Freddie Mac is seeing declines across the board, according to Freddie Mac’s Q1 2017 Financial Results released on Tuesday. The GSE saw lower single-family revenues, purchase volume, and mortgage-related investments. Still, the agency will pay $2.2 billion in dividends to the U.S. Treasury for the quarter.
According to Freddie, the slow start can be attributed to steady interest rates and reduced market-related gains.
“Our strong first quarter results, as the impact of moves in interest rates and market spreads was near zero, show how Freddie Mac is better serving its mission to responsibly provide liquidity, stability, and affordability to the nation’s mortgage markets, and doing so in a taxpayer efficient manner,” said Donald Layton, CEO of Freddie Mac.
In total, the agency reported a net income of $2.2 billion for Q1—a dip of $2.4 million over Q4 2016. Comprehensive income also fell for the quarter, declining from $3.9 billion in Q4 to $2.2 billion to start the year, and net interest income dropped 2 percent.
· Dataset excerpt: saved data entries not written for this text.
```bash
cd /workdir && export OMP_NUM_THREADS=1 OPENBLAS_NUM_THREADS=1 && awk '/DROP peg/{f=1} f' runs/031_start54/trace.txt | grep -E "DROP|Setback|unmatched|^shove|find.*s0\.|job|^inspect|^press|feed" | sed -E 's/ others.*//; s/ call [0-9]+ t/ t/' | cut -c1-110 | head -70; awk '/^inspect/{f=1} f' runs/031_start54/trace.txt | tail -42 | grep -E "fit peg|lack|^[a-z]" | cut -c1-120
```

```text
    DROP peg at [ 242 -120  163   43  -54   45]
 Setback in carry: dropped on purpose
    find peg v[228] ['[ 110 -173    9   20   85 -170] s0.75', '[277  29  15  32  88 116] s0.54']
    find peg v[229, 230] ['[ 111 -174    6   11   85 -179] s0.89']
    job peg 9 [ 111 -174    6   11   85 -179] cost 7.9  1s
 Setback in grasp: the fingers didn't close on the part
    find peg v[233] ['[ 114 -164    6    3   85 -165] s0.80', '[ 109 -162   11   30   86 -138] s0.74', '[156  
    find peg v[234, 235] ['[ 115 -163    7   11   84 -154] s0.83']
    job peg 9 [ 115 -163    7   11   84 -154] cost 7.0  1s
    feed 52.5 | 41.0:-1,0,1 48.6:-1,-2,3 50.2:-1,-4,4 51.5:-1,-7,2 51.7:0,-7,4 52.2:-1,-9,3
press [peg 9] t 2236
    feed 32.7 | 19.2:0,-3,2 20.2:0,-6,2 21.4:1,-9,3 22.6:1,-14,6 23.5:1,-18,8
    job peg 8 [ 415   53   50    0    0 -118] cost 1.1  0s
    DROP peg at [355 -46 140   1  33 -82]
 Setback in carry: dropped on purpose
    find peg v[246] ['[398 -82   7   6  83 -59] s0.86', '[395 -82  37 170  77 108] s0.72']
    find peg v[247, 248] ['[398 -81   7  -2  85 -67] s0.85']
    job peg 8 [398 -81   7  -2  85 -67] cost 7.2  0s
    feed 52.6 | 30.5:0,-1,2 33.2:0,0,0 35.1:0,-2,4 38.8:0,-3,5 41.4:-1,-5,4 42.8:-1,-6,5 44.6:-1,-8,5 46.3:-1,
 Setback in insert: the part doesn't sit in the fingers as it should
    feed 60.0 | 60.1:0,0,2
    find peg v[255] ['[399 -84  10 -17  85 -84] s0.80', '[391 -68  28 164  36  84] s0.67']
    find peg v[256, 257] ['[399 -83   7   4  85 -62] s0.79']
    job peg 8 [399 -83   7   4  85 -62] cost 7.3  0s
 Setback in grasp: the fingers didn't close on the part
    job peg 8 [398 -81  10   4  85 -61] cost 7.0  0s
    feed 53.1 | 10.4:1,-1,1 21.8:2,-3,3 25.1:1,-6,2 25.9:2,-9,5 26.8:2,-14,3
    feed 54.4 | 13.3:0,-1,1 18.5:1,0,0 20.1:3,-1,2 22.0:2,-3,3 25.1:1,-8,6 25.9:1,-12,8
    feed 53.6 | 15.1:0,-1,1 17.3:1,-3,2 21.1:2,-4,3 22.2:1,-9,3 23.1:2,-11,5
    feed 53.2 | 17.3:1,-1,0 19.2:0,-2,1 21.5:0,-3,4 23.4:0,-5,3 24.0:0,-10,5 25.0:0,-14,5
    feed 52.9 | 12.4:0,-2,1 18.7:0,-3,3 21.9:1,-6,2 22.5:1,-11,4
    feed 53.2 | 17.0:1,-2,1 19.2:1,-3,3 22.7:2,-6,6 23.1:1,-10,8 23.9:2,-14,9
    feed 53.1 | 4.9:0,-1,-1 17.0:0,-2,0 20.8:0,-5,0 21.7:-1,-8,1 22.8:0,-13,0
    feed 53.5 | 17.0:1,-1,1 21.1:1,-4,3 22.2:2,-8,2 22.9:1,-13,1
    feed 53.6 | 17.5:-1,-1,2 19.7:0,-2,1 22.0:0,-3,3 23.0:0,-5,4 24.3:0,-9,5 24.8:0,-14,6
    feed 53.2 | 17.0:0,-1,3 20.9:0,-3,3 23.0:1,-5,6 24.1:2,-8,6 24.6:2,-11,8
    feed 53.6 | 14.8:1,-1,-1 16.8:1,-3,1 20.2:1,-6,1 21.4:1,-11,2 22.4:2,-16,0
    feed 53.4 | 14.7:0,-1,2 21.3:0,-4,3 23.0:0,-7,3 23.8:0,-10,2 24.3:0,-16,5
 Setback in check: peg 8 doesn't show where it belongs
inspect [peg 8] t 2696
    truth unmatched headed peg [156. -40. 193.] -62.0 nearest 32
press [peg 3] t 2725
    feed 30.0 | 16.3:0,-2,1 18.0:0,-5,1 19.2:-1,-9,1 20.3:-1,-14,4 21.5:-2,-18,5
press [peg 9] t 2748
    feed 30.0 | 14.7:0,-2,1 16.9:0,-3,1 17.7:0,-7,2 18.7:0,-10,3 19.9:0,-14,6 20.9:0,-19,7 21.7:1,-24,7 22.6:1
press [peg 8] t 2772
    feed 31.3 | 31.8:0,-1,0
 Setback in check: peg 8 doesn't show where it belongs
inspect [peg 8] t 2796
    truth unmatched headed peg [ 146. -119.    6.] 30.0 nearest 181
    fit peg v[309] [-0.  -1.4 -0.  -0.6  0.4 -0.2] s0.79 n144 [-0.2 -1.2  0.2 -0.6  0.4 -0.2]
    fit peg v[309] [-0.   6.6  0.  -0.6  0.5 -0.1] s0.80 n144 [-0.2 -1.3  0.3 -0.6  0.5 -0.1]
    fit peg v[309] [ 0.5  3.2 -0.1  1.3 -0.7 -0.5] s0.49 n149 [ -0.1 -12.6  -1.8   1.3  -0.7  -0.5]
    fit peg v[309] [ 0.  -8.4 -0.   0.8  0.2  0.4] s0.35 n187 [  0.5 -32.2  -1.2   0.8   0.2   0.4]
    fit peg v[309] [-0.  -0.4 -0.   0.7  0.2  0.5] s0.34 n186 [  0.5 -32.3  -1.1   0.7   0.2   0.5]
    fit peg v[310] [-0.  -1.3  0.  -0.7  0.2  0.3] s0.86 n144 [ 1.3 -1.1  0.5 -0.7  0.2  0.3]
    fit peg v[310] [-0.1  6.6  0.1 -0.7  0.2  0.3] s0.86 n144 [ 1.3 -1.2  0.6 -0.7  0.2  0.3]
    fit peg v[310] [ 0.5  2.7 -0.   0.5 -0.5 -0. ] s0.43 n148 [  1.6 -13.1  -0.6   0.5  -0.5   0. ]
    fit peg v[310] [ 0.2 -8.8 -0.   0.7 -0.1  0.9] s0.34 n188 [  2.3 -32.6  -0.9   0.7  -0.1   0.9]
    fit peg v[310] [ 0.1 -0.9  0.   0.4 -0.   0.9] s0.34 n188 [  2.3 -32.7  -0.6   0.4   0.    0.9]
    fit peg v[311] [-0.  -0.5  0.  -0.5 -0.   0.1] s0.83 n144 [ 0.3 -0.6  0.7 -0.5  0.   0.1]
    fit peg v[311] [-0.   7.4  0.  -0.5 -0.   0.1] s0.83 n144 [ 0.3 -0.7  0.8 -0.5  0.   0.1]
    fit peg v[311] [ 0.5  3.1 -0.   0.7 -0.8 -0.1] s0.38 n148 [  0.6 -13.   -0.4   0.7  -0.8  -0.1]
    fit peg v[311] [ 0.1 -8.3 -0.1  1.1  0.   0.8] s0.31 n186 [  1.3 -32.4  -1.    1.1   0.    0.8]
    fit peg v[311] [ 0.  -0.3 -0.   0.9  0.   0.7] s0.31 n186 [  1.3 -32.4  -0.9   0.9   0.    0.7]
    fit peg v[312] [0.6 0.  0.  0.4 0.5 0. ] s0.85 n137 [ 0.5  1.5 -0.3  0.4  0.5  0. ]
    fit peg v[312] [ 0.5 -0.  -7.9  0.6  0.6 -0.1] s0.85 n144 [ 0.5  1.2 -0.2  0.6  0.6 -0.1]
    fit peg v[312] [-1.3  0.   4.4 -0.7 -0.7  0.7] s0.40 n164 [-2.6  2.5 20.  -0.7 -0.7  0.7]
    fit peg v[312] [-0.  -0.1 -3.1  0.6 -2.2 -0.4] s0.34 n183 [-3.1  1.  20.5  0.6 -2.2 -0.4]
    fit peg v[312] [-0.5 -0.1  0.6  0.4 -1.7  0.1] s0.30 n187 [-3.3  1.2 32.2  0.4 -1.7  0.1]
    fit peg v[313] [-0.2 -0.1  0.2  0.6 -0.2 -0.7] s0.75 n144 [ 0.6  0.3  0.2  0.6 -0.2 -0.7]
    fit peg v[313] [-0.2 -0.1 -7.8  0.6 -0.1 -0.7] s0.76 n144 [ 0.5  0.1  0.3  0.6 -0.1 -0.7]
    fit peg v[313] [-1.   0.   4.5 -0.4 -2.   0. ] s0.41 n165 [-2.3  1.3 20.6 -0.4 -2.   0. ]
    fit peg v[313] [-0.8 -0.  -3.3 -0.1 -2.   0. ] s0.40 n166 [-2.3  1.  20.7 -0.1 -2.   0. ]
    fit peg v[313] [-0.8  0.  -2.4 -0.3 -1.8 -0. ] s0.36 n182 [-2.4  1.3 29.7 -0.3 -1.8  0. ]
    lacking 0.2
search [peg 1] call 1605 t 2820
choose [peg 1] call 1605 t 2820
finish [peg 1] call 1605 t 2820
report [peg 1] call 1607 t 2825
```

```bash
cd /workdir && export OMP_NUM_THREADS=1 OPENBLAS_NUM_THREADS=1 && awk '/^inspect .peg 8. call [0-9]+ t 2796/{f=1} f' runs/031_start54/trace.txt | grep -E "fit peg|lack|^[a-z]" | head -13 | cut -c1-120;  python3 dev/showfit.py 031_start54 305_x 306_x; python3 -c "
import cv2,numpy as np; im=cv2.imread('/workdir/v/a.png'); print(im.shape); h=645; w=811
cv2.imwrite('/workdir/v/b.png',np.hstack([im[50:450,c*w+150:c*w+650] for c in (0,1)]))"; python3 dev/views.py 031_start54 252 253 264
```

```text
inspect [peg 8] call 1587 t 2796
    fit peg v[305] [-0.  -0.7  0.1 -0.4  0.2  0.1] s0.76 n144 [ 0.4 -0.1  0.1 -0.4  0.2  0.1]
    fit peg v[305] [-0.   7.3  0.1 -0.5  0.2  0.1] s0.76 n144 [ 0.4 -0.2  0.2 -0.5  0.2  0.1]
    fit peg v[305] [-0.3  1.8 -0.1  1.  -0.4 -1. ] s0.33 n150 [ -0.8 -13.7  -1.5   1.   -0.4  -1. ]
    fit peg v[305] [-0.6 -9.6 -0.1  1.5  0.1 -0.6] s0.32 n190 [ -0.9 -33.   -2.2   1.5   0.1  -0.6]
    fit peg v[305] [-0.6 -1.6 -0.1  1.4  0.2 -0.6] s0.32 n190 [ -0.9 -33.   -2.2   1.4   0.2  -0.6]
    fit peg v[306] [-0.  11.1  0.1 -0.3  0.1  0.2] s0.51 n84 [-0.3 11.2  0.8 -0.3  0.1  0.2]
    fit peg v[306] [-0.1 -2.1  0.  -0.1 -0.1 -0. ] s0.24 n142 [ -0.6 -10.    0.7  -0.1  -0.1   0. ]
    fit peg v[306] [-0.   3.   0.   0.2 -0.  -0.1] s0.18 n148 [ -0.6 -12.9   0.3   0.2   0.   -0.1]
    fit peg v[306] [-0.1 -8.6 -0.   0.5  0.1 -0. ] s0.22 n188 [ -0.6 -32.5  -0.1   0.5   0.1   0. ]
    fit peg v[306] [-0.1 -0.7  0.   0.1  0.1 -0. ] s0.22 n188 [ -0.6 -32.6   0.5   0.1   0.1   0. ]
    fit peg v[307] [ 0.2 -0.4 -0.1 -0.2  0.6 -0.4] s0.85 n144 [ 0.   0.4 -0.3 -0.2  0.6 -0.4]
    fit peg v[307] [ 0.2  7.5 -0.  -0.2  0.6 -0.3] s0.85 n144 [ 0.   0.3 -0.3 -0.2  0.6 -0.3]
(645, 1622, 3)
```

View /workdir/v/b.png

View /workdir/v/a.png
A “solid business environment” and “the company’s growing guarantee businesses” helped to offset these declines, according to the report.
Freddie’s total book of guarantee business rose by 6 percent over the last year, reaching $1.9 trillion this quarter.
“We did this by improving the technology, products, and level of service provided to our lender customers,” Layton said. “This enables them, in turn, to responsibly and sustainably provide more competitive pricing and terms to a growing range of homeowners and renters. At the same time, we continue to innovate in transferring mortgage credit risk to private capital markets.”
Broken down, Freddie’s single-family guarantee portfolio far outpaced its multi-family holdings; the two jumped by 28 percent and 4 percent over the year, respectively.
“Single-family Guarantee business transferred a significant portion of the credit risk on approximately $65 billion of loans in the first quarter of 2017,” Freddie’s report stated. “The company has now transferred a portion of credit risk on nearly 30 percent of the total outstanding single-family credit guarantee portfolio, up from 22 percent at the end of the first quarter of 2016.”
The agency’s total mortgage-related investments portfolio declined by $7 billion—a 14 percent drop. This is a part of the agency’s wider efforts to reduce this portfolio as required by the Federal Housing Finance Agency n the U.S. Treasury.